Jembatan Bambu di Carita Bikin Emosi! Wisatawan Dipalak, Video Viral, Polisi Ciduk Pelaku
HARIANBANTEN.CO.ID – Sejumlah wisatawan dibuat resah saat libur Lebaran di kawasan wisata Pantai Carita, Pandeglang, Banten. Mereka dihadang dan diminta membayar Rp 5.000 hanya untuk melintasi jembatan bambu.
Aksi pungutan liar (pungli) itu pun berakhir di tangan aparat kepolisian.
Pelaku berinisial DR (30), warga lokal Pandeglang, ditangkap tim gabungan Resmob Polda Banten dan Satreskrim Polres Pandeglang pada Jumat (4/4/2025) sekitar pukul 13.00 WIB.
“Pelaku melakukan pungli terhadap pengunjung yang melintasi jembatan bambu buatan di kawasan wisata Pantai Carita,”ujar Dirreskrimum Polda Banten, Kombes Pol Dian Setyawan, dalam keterangannya.
Dalam penangkapan tersebut, Polisi turut mengamankan dua jembatan bambu dan sebuah kardus bertuliskan “LEWAT JEMBATAN BAYAR” sebagai barang bukti.
DR mengaku telah melakukan aksinya selama tiga hari dan berhasil mengumpulkan sekitar Rp 400.000. Uang tersebut digunakan untuk keperluan sehari-hari.
Sementara, Salah satu wisatawan Rudi, mengaku kaget saat diminta membayar saat melintas.

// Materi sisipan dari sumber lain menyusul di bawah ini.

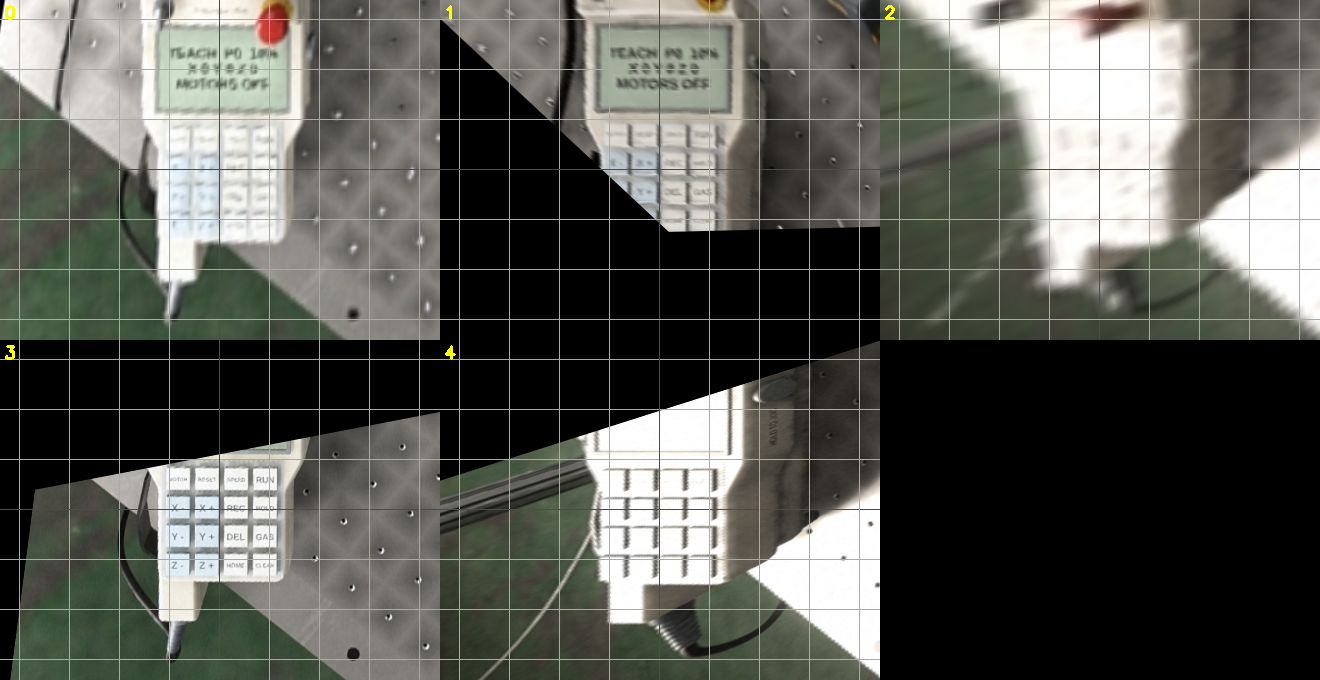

“Saya tidak mengetahui jembatan bambu tersebut milik pribadi warga. Waktu lewat dipaksa membayar Rp 5 ribu,” ujar seorang wisatawan.
Ia menilai, praktik pungli semacam ini mencoreng citra pariwisata Pandeglang, terutama di masa libur Lebaran yang seharusnya menjadi momen puncak kunjungan wisatawan.
“Jangan sampai kejadian seperti ini terulang. Ini bisa merusak kenyamanan dan nama baik destinasi wisata,” tegasnya.
DR kini diamankan di Mapolres Pandeglang untuk proses hukum lebih lanjut. Ia terancam dijerat Pasal 368 KUHP tentang pemerasan.
Sebelumnya, Aksi pungli ini sempat viral di media sosial. Dalam video berdurasi 25 detik, tampak pria berjaket hitam menghadang wisatawan usai mereka menyeberang jembatan dan meminta bayaran.
Polisi mengimbau masyarakat untuk segera melapor jika menemukan tindakan serupa yang mengganggu kenyamanan saat berwisata. (Red)



Tinggalkan Balasan
Anda harus masuk untuk berkomentar.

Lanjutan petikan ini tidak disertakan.